Now the war in Ukraine is tempting policymakers to repeat that mistake
in an exceedingly consequential way. Just when President Joe Biden had
been trying to prioritize security in Asia and prosperity for the
American middle class, advocates of U.S. primacy are seizing this
emotionally charged moment to insist that post–Cold War path dependency
prevail. Rather than pivot to Asia, they argue, the United States must
now build up its military presence in Europe to contain an assertive
Russia, even as it strengthens its Indo-Pacific defenses to contain a
rising China. They admit their proposal would cost hundreds of billions
of dollars more in defense spending and put U.S. forces on the front
lines of two potential great-power wars, but they think the price is
worth it.
The Biden administration should decline this invitation to wage a risky
global cold war. Although the invasion of Ukraine has revealed Russian
President Vladimir Putin’s willingness to take risks in the pursuit of
aggression, it has also exposed the weakness of the Russian military and
economy.

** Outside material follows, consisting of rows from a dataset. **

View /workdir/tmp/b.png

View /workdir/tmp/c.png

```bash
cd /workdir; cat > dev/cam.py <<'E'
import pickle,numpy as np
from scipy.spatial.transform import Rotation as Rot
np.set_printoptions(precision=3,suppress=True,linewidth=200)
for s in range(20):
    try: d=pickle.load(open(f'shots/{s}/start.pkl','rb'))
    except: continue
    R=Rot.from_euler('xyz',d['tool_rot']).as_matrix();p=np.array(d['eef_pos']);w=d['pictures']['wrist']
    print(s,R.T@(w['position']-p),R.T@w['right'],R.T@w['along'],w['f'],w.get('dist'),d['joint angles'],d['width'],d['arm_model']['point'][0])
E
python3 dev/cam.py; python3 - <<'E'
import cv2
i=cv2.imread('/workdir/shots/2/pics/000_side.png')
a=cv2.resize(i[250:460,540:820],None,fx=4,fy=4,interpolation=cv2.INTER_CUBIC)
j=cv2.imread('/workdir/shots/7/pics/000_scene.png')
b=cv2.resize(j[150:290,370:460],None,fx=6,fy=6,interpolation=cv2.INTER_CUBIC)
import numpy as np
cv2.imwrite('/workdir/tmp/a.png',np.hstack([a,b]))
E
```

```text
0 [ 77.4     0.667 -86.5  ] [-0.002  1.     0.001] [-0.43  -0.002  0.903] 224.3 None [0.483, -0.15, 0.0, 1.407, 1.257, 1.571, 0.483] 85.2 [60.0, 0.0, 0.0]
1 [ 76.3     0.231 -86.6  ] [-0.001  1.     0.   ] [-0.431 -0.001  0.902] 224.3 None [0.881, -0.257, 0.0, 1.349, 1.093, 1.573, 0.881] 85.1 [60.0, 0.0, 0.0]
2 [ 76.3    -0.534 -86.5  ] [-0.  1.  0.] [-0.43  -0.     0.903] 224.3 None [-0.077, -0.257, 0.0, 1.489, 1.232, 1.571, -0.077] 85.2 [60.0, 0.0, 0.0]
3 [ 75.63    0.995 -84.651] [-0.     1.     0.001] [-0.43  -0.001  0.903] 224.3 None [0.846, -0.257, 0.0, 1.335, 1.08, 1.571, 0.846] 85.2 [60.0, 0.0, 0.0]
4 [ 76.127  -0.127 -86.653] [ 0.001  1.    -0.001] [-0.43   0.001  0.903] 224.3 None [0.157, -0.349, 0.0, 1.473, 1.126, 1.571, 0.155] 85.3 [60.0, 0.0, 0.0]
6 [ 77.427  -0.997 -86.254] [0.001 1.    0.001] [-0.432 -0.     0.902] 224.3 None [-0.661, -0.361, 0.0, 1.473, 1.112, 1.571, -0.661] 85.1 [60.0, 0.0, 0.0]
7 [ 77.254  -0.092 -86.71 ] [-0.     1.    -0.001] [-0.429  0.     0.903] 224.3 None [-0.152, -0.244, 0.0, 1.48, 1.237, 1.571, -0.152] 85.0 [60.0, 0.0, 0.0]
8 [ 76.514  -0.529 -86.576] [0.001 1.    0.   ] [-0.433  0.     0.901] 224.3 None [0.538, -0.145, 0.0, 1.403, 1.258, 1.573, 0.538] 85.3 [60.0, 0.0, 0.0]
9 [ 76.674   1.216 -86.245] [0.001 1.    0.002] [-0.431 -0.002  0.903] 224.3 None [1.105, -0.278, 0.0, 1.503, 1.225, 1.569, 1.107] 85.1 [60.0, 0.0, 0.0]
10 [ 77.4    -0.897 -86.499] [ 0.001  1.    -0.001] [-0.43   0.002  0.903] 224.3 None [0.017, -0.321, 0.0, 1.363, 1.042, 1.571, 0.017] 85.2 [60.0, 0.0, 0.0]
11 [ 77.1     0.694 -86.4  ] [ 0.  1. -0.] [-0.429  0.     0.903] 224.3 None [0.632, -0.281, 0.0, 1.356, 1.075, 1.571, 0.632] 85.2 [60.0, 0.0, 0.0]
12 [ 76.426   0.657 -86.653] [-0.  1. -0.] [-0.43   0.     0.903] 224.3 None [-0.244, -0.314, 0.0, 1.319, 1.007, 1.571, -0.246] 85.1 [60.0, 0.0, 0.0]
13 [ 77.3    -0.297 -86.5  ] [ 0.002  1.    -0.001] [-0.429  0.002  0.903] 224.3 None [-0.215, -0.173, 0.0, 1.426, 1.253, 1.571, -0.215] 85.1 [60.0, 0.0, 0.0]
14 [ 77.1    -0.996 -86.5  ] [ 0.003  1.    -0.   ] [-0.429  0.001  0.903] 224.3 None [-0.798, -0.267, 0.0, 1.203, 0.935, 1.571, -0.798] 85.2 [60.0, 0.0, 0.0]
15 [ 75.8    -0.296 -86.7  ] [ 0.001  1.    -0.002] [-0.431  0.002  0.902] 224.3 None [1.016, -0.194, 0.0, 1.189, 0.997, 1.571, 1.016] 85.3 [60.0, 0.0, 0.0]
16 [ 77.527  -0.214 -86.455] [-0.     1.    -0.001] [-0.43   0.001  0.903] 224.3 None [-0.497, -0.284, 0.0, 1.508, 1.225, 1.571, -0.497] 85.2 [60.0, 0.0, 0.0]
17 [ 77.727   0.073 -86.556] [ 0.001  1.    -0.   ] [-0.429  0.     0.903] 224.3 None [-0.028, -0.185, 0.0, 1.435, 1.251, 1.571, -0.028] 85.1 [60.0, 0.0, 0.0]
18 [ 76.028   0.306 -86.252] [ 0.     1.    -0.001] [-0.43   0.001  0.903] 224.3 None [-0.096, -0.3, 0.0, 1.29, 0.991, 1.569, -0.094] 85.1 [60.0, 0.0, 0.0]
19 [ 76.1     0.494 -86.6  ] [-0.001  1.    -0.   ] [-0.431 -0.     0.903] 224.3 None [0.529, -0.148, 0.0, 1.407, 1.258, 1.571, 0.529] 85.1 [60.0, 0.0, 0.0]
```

If anything, the war has strengthened the case for strategic
discipline, by offering a chance to encourage Europe to balance against
Russia while the United States concentrates on security in Asia and
renewal at home. Such a division of labor is fair and sustainable. It
would put the United States in the best position to limit the fallout
from the war in Ukraine and achieve long-term peace and stability in
Europe and beyond. Primacy’s lure is strong in Washington, but a more
restrained approach is better.
DÉJÀ VU
Since Russia’s invasion began, advocates of U.S. primacy have contended
that the war demands not only an immediate response from the United
States but also an enduring grand-strategic shift. Riding a wave of
anti-Russian sentiment, they want the Biden administration to cast aside
the new, Asia-centric posture that it had been expected to roll out.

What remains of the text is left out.